Cute pictures, love letters, all incorporated into red-bordered documents.
 
Classified information.
 
What sort of game had they been playing?

 
Unteling plopped down on the big bed with her eyes closed.
 
She slowly shook her head.
 
“Another week or so and we could have taken care of all this.
 
But Hal wouldn’t return my calls.
 
The bastard!
 
Now look at the mess he got me into.”

Goldfarb stepped into the room and looked around, his dark eyes wide at the sight of the classified documents.
 
Craig holstered his weapon and motioned with his head for Goldfarb to call for Jackson.
 
As Goldfarb quietly spoke into his flip phone, Craig talked to Unteling.

“Looks to me like you did a pretty good job of getting yourself into a mess.”
 
She said nothing, and neither did he, prompting her with his continued silence.

“I loved him,” she said dully, finally.
 
“I really loved him.”
 
She shook her head.
 
“Most people hated the son of a bitch, let his Neanderthal ego to grate on their nerves.
 
But no one could go up against him one on one.
 
He was just too damn smart.
 
And that’s what drew me to him.”

“Then why did you kill him?” said Craig.

She laughed, a short high giggle.
 
“Kill him?
 
Sometimes I wish I had.
 
It would have made life a lot easier back then, back when I was his executive assistant at Livermore, and my husband’s Coalition was taking off.
 
Some of Hal’s outrageous demands didn’t endear anyone to him.

“But you know what?
 
He got things accomplished that way.
 
He made things
happen
, when other people failed.
 
Hal Michaelson didn’t care who you were or what position you had, if you got in his way, he would bull right through you.
 
When he left Livermore for Russia, I jumped at the chance to go along, to be at the center of history in the making.
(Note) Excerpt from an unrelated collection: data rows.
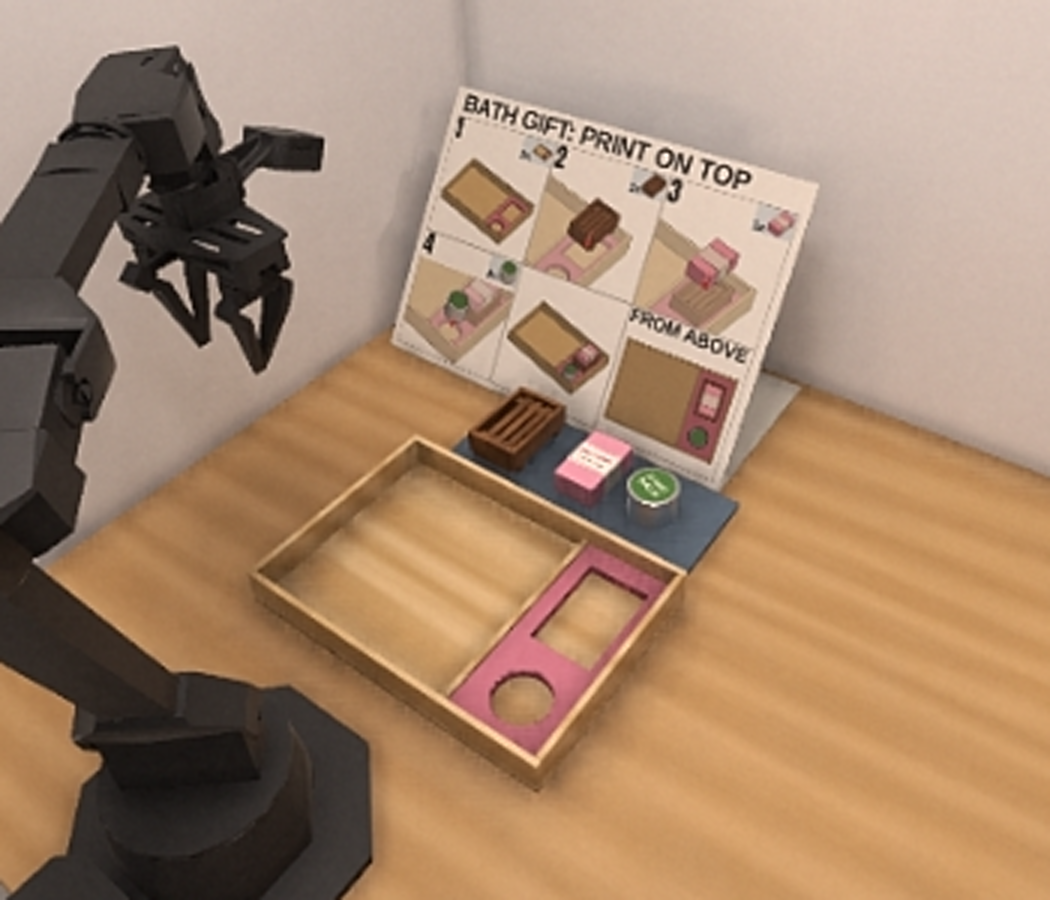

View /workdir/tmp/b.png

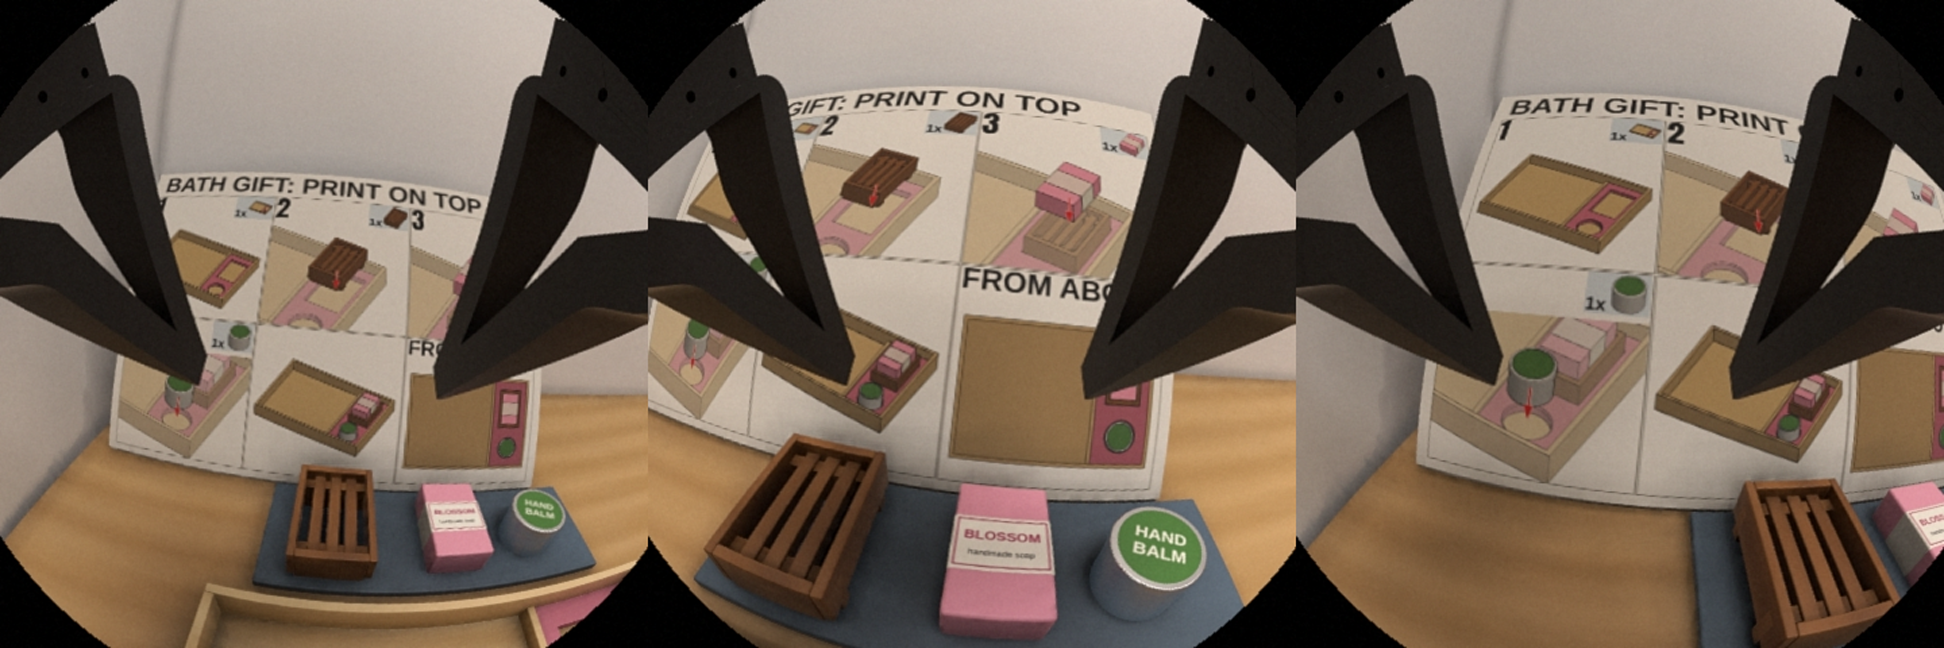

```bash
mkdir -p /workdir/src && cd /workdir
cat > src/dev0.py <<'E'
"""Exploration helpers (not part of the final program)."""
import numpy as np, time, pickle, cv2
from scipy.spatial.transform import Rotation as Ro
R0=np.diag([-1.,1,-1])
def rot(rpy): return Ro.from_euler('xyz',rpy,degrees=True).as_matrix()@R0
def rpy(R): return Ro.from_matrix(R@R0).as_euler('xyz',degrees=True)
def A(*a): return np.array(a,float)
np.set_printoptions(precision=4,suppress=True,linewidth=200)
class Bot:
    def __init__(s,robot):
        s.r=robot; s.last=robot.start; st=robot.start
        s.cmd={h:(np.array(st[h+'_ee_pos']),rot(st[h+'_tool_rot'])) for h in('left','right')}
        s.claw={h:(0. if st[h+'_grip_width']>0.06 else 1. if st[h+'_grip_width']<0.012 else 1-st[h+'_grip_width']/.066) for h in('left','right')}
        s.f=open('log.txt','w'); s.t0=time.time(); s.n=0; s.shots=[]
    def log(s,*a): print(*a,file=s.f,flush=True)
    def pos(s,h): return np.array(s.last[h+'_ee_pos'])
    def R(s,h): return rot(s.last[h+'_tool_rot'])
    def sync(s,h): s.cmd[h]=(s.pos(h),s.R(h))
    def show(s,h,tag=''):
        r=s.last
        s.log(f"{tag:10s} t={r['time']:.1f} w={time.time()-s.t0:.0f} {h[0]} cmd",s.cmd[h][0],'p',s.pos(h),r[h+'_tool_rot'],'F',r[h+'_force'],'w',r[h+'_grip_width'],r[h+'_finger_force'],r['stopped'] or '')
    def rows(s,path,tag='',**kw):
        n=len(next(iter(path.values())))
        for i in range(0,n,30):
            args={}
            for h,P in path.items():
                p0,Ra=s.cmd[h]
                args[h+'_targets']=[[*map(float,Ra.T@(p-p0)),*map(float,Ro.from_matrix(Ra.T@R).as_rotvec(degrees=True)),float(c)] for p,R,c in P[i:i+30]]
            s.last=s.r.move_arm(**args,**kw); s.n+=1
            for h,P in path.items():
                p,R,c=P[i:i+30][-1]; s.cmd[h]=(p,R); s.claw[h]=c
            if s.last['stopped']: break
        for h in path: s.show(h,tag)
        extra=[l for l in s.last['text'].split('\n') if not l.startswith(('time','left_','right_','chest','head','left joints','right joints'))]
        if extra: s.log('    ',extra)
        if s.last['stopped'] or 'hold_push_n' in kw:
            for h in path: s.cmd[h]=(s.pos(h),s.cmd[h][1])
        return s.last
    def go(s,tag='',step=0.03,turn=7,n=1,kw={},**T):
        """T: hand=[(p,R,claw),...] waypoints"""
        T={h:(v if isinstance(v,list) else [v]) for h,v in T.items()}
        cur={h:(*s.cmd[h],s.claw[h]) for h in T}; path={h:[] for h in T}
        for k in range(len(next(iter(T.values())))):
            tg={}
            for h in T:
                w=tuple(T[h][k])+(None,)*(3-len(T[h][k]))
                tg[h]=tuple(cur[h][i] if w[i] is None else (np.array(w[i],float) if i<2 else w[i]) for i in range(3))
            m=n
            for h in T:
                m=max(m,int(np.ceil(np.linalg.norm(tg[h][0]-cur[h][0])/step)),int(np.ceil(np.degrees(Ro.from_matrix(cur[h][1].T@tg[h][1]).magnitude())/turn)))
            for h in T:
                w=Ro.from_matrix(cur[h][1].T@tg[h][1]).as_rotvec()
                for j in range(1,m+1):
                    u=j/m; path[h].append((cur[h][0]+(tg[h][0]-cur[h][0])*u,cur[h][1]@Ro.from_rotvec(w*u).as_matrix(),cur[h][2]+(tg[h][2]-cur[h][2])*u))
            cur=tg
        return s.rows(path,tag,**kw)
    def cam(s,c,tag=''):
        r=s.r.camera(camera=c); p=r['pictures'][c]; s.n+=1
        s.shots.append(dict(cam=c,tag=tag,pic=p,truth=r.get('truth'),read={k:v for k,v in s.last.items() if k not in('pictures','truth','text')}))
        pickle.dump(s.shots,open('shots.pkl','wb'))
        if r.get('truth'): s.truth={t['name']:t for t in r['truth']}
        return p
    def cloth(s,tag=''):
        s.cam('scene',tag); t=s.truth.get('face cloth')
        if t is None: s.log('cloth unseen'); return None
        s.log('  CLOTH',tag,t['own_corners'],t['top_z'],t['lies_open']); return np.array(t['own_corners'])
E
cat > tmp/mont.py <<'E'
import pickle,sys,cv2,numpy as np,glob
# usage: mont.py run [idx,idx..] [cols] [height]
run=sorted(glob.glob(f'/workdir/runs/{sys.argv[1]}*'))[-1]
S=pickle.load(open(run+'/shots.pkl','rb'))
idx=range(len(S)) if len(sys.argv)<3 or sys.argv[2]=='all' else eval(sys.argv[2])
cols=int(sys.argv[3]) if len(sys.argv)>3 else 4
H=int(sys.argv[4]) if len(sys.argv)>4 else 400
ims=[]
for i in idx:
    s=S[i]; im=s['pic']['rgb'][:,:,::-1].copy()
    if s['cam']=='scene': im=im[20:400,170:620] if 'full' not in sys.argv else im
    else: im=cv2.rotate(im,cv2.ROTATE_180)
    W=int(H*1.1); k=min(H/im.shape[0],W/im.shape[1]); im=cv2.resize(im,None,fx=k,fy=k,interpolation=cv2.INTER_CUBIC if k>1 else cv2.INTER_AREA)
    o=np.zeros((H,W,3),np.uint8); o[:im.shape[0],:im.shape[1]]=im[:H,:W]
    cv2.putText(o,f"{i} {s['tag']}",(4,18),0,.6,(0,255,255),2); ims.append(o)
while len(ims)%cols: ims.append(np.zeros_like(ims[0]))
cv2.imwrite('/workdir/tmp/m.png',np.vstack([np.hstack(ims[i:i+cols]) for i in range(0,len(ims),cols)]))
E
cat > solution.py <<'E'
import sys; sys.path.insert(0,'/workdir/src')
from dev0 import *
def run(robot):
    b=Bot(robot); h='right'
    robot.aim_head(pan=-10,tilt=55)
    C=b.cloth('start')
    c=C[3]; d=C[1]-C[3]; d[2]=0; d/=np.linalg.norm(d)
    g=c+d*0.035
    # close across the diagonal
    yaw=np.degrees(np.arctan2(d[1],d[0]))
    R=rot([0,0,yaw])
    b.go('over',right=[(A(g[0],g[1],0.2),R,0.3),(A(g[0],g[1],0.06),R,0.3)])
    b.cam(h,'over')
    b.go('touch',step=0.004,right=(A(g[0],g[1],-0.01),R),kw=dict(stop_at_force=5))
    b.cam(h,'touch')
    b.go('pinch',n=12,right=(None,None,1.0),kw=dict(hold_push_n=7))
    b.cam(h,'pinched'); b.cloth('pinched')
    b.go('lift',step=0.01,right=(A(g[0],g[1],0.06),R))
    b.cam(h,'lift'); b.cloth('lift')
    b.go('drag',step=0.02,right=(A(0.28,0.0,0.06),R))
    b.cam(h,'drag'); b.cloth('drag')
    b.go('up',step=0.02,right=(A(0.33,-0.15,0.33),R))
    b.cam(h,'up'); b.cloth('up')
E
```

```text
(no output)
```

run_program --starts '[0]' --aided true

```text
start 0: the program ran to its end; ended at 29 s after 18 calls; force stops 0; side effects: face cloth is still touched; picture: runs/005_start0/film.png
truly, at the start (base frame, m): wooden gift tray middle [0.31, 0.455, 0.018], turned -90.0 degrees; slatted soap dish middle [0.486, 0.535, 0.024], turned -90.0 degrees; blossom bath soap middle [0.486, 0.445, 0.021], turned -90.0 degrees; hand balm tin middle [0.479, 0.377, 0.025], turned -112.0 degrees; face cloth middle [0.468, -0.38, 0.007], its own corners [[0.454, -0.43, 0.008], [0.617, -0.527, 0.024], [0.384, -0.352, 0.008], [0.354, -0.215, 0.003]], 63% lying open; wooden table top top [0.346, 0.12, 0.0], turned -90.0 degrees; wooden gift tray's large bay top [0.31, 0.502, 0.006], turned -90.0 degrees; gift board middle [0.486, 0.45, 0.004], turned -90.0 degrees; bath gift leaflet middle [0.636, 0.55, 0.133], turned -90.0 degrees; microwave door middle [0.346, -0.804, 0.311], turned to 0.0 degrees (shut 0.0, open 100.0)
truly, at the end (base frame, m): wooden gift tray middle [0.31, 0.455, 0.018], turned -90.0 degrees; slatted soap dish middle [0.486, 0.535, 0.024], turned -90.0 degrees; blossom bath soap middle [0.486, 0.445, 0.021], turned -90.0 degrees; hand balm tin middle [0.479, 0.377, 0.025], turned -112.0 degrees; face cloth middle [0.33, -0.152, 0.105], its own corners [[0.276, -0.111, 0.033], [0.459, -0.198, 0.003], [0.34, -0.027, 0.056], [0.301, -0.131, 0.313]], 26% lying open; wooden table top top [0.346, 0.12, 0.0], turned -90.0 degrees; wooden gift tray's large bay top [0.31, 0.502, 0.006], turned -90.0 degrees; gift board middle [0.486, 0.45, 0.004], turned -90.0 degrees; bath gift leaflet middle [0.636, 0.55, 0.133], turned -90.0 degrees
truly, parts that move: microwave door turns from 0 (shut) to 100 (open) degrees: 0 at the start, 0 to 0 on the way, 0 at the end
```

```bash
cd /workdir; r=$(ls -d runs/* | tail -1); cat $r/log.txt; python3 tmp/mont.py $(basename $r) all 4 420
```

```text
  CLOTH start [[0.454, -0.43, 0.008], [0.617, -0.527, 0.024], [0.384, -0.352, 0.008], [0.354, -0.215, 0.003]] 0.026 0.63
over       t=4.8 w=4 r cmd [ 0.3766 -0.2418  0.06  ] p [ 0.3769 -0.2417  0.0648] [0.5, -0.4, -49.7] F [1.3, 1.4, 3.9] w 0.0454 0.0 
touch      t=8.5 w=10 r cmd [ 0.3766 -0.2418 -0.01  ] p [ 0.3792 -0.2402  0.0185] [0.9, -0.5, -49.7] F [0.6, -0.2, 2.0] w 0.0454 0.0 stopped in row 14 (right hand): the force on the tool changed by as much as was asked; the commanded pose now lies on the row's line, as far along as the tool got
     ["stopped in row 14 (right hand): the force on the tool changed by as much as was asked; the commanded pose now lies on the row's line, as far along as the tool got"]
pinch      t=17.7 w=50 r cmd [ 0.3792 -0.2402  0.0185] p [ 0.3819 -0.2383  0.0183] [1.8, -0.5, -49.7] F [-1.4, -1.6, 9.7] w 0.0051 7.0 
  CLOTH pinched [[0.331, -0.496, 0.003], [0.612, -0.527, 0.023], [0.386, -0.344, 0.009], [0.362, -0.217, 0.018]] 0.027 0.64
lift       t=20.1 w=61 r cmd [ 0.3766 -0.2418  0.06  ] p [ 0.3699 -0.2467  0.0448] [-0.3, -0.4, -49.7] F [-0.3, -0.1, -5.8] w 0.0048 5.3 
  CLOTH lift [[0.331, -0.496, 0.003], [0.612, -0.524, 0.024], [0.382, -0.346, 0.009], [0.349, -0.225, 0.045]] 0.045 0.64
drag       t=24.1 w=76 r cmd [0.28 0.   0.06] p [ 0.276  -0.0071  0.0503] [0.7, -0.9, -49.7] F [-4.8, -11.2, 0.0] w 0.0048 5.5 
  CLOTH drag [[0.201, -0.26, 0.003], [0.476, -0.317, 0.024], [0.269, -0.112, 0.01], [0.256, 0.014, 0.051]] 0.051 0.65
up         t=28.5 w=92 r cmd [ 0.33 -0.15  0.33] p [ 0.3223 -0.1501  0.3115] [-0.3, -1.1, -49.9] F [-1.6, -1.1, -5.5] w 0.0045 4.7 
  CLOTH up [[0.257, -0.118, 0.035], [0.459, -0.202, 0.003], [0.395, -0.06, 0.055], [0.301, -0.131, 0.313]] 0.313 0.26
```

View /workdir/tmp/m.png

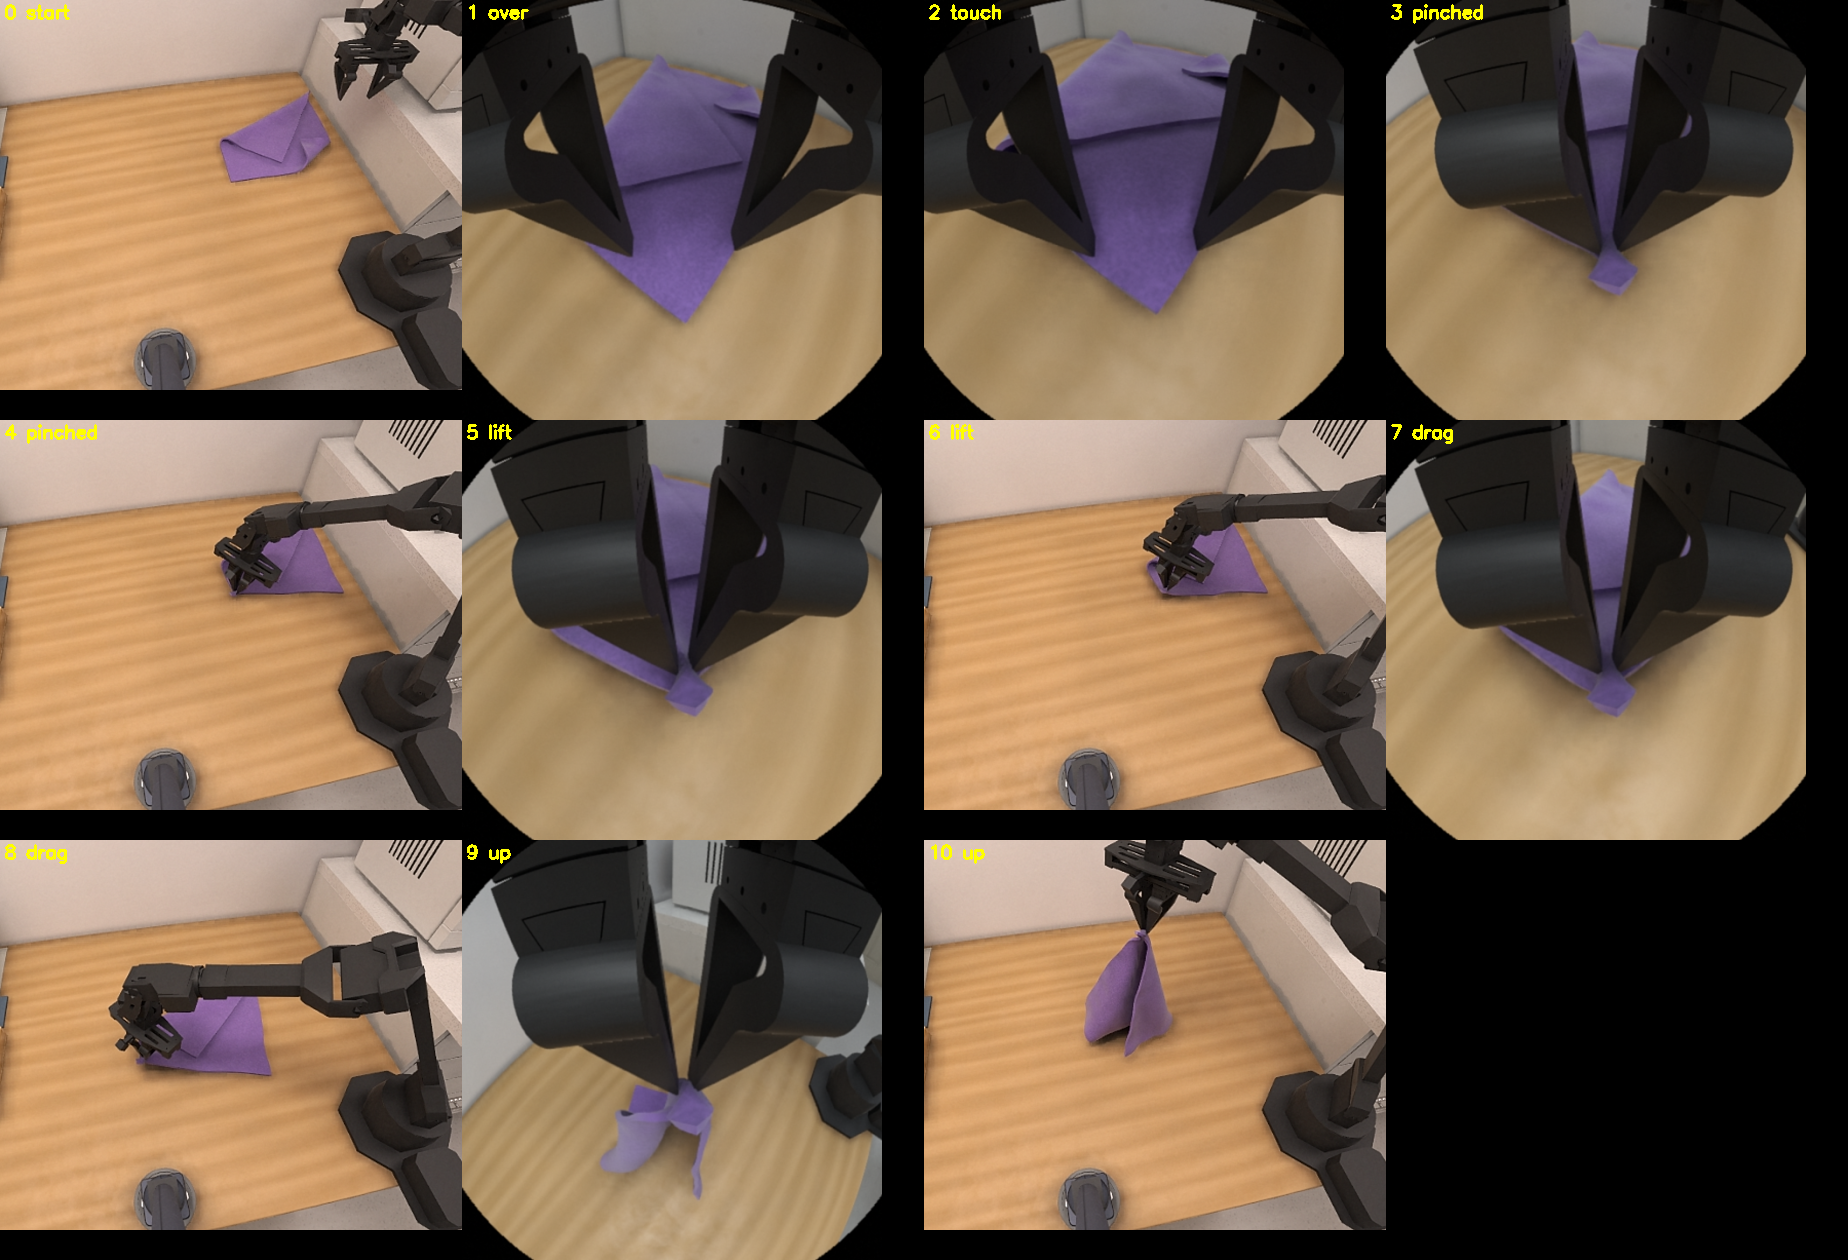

“Besides, I had to get away from my husband for a while.
 
Fred wanted me to give up my whole career so I could help him with his Work.
 
Capital W.
 
Everybody loved Fred, but he was just so. . .so
vanilla
.
 
Calm and comfortable, without a spark of passion in his whole body.
 
He didn’t have a clue.”

Craig picked up a stack of photos showing Hal Michaelson and Diana Unteling.
 
The photos were not those of friends; there was something much deeper present, a longing of unspoken intimacy.
 
“That’s when you started your affair.”

“If you thought Hal was relentless during a Congressional testimony, it was nothing compared to his stamina in bed.
 
The guy didn’t know how to do anything slow.
 
It wasn’t his nature.”

Craig tossed the photos on the nightstand and picked up two of the classified documents Unteling had found.
 
Each message had a cover sheet—but the inside document was a personal letter, one from Michaelson to Unteling; another from Unteling to Michaelson.

Goldfarb waited at the back of the room, listening to the testimony.
 
Diana Unteling watched Craig flip through the classified memos and laughed; but it was a tired laugh, worn out, defeated.

“That was our game, the only absolutely certain way that we could communicate with no one else catching on.
 
We were each Classifiers.
 
We could stamp whatever we wanted on the documents.”

“Pretty elaborate precautions just to hide an affair,” said Craig.

“Just an affair?”
 
Unteling looked at him bitterly.
 
“Mr. Kreident, I am the wife of the nation’s number one protector of morality.
 
My husband’s Coalition for Family Values went national, and he decided to move the whole organization to Washington D.C.
 
Can you imagine what a field day the press would have if they found out I was cuckolding my dear husband?
 
That would have done far more harm to his Coalition than any assault by a hate organization.